У Сэйко не было близких подруг, потому мы не узнаем точно, как она оценила поведение учителя, но, судя по выражению его лица, когда он в последний раз покидал дом Сэйко, слова эти были куда крепче, чем «болван» и «чурбан»...
В ссоре с рабочим в «пьяном» переулке тоже, по-видимому, свою роль сыграл язык учителя, который вопреки его воле продолжал гнуть свою линию. Чем иначе объяснить, почему вдруг учитель ни с того ни с сего стал распевать коммунистические песни?
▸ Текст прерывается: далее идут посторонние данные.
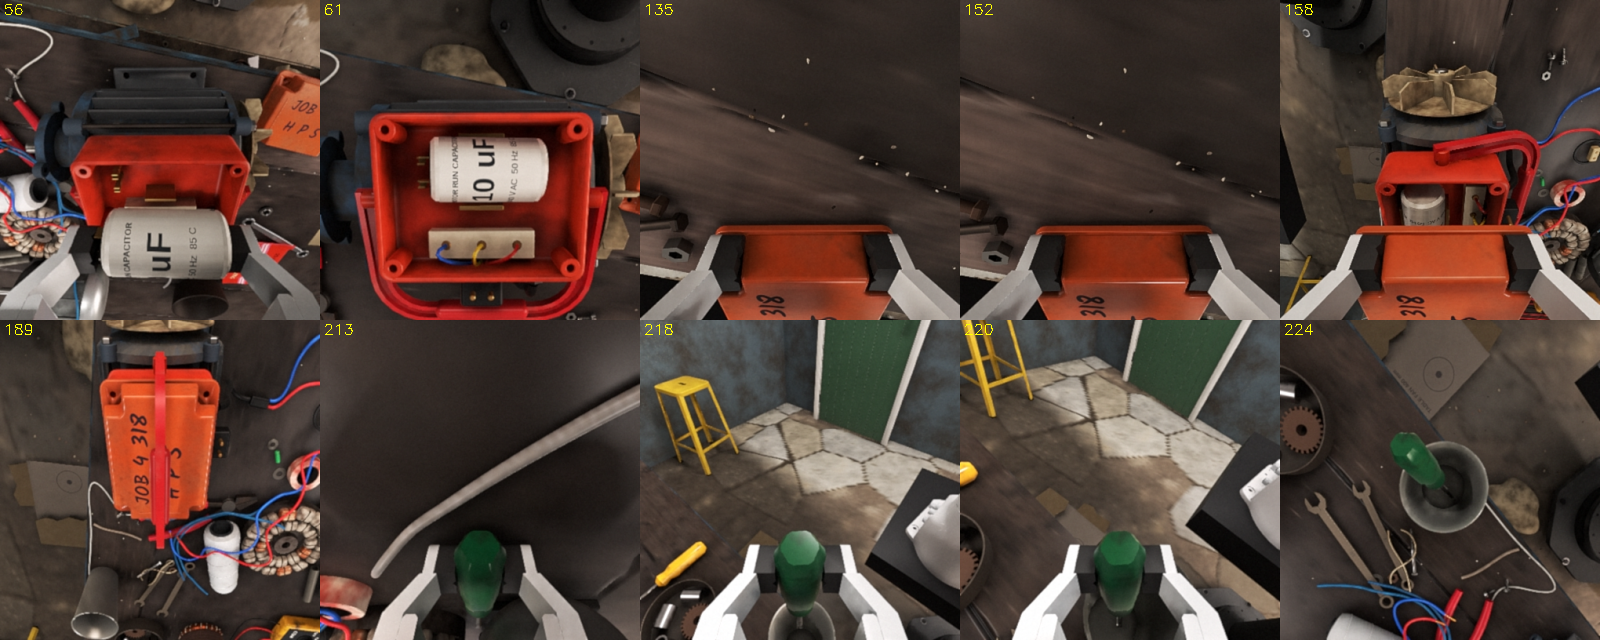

— Учитель, это просто возмутительно! — возбужденно заговорил юный Яда после того, как разлил по чашечкам принесенный им самогон и они глотнули этой живительной влаги. — Представляете, только что я просмотрел в винной лавке газету. Там напечатано, что в Доме собраний открывается общенациональный съезд правых организаций, а вам почему-то даже не прислали обычного приглашения.
Учитель задумался и с сожалением поглядел на Яду.
— И когда ты только научишься хоть что-нибудь понимать! Да будет тебе известно, что там соберется всякая мелочь. Они незаконно присвоили себе название «правые». На самом деле среди них нет ни одного стоящего деятеля. Так, отребье одно!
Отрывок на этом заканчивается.